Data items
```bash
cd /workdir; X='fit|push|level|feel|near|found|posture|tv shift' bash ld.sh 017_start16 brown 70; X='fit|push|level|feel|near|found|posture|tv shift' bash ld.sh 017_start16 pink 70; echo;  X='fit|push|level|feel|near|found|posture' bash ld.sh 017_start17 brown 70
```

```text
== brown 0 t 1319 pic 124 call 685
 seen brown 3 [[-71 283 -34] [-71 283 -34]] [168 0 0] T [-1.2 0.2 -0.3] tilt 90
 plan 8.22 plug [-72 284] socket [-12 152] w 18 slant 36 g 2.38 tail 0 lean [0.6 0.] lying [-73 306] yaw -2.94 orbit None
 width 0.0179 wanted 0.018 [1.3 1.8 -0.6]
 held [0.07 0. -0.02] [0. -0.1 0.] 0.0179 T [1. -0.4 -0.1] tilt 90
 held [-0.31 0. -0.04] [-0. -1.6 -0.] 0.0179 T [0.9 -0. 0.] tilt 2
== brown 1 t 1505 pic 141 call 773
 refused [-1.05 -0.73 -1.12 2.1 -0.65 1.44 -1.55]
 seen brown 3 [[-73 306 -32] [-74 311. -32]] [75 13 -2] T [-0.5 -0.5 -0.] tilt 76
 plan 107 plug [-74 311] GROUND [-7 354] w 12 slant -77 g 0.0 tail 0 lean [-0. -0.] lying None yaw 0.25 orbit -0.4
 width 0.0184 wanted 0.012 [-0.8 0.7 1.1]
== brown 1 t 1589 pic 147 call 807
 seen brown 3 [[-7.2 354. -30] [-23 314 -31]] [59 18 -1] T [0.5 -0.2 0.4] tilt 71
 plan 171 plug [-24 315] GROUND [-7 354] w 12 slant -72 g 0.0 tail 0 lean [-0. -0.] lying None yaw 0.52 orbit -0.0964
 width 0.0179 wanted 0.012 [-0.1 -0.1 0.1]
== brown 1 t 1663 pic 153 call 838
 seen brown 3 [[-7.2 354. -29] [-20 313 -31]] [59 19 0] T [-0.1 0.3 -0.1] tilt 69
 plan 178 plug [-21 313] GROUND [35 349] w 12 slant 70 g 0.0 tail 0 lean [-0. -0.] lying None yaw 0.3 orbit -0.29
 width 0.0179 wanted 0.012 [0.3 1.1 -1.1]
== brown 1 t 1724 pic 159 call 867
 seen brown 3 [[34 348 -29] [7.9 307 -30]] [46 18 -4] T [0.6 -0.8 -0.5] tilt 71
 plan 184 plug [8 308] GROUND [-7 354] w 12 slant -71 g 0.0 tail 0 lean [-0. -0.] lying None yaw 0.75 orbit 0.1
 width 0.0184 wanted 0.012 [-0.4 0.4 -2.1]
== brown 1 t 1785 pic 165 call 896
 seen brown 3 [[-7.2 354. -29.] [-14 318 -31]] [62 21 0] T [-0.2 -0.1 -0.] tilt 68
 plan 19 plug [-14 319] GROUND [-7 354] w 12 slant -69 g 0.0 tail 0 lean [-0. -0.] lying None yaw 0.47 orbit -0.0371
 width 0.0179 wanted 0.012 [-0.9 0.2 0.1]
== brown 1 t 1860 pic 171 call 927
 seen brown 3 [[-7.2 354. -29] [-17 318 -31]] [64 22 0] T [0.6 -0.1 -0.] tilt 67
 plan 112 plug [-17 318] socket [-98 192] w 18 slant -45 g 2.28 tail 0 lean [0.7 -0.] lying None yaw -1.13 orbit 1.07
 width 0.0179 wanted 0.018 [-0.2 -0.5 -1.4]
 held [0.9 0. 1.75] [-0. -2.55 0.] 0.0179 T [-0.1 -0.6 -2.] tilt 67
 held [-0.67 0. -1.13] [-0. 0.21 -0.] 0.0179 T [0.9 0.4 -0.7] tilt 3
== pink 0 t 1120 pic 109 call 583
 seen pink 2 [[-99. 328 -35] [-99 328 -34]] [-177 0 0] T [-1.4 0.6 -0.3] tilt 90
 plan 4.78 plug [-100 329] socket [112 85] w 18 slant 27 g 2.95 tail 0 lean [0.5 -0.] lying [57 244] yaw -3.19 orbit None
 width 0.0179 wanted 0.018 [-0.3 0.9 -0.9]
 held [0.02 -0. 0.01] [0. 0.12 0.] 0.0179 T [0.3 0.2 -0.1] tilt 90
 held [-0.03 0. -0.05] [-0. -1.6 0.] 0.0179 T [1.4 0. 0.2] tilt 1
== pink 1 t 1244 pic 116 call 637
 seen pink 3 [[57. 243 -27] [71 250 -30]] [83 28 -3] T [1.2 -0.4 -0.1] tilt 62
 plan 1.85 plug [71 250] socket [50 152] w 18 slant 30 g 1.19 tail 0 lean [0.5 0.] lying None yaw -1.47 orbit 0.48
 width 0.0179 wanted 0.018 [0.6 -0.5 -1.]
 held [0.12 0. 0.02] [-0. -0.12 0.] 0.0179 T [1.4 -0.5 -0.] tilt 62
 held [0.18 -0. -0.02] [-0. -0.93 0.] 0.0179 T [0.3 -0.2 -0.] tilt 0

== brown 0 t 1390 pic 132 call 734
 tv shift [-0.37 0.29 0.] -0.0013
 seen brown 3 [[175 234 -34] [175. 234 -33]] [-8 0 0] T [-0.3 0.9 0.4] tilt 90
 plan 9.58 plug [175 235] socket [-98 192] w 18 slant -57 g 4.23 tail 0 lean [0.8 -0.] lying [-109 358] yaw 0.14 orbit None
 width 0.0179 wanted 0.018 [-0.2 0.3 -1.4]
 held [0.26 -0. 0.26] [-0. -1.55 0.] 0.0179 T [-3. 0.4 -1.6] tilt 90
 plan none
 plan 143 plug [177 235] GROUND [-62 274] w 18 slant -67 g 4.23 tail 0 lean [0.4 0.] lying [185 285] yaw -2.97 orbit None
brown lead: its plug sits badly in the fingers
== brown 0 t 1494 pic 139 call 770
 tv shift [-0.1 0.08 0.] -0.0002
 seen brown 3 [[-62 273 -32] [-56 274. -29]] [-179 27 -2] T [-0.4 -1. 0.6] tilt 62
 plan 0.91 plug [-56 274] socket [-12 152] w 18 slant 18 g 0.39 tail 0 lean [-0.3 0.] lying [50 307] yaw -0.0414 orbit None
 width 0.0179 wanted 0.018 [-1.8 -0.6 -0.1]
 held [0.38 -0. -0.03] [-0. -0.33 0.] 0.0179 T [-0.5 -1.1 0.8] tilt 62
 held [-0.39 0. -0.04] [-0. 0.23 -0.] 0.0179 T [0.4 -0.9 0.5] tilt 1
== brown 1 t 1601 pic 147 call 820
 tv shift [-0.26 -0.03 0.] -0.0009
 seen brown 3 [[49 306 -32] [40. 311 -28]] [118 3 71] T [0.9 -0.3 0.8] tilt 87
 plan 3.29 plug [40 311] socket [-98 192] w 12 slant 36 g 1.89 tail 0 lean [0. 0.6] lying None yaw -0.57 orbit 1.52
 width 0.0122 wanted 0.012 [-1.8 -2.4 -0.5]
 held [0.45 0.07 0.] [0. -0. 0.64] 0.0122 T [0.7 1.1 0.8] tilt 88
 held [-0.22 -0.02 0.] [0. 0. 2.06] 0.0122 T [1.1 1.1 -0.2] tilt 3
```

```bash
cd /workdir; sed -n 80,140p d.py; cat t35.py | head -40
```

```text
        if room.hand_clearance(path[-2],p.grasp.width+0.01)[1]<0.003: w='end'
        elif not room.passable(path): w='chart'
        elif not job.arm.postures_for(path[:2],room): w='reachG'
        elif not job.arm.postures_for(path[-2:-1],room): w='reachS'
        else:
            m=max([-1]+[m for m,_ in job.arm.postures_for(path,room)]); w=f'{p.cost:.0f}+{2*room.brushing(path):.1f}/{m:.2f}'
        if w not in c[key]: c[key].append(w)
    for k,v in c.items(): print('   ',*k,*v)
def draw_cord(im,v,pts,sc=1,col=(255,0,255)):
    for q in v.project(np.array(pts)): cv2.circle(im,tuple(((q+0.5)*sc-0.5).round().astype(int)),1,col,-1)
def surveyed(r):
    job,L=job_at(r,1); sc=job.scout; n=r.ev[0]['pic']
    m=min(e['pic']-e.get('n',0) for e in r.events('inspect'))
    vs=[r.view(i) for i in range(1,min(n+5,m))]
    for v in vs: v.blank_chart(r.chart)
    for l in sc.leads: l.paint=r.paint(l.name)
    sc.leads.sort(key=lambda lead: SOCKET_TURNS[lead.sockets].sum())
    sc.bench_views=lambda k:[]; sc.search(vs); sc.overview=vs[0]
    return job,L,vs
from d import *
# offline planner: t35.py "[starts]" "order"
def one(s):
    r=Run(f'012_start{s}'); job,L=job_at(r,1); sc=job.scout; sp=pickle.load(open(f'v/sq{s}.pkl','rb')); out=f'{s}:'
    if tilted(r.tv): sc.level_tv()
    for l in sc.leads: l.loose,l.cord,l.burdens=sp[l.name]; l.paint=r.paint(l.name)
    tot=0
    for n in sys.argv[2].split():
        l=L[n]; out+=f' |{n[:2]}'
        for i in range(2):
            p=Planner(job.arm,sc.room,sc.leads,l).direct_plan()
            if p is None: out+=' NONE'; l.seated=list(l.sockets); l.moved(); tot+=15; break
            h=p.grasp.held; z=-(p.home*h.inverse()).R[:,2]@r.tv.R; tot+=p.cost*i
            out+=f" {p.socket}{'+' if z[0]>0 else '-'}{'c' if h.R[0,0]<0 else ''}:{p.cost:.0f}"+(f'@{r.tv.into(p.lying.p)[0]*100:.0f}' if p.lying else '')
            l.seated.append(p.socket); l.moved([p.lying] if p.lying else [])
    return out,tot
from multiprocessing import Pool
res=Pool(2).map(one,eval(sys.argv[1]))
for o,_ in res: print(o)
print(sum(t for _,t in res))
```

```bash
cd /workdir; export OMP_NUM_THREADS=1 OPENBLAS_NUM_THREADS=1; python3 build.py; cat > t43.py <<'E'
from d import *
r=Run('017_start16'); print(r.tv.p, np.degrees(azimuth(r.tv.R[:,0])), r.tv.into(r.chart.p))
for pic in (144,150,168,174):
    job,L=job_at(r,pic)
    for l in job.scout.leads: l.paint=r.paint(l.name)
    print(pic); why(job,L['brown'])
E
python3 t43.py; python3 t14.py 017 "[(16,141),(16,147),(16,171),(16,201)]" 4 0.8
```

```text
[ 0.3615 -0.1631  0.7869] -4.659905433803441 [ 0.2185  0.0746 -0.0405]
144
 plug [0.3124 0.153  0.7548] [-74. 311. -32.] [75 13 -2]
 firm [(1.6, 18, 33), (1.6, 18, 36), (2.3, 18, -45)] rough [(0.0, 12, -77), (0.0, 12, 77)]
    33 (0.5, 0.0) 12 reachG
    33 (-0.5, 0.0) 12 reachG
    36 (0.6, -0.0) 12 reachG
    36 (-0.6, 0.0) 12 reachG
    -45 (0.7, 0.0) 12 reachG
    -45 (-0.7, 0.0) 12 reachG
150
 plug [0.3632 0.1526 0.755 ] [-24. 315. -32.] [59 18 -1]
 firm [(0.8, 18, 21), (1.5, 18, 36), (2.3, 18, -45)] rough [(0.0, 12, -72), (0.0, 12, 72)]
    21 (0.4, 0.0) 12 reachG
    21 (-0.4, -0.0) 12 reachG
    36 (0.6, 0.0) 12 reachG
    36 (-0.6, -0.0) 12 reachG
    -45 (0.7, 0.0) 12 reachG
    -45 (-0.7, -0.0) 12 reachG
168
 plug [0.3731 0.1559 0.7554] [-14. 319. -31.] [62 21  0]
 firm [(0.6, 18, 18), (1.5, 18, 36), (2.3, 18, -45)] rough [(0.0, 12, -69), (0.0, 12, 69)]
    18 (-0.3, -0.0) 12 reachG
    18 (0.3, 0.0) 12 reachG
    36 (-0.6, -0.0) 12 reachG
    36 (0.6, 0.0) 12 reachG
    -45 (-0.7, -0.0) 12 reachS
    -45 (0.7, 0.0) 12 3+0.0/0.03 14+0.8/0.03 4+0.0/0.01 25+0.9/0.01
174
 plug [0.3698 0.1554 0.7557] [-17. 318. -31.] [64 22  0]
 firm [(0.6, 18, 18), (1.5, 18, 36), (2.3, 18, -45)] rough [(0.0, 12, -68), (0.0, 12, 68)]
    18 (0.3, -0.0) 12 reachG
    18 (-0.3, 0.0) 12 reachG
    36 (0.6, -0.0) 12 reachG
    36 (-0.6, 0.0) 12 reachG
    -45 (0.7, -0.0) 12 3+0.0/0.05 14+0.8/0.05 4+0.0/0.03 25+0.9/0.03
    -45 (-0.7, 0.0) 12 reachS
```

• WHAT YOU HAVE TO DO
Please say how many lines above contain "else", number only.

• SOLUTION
3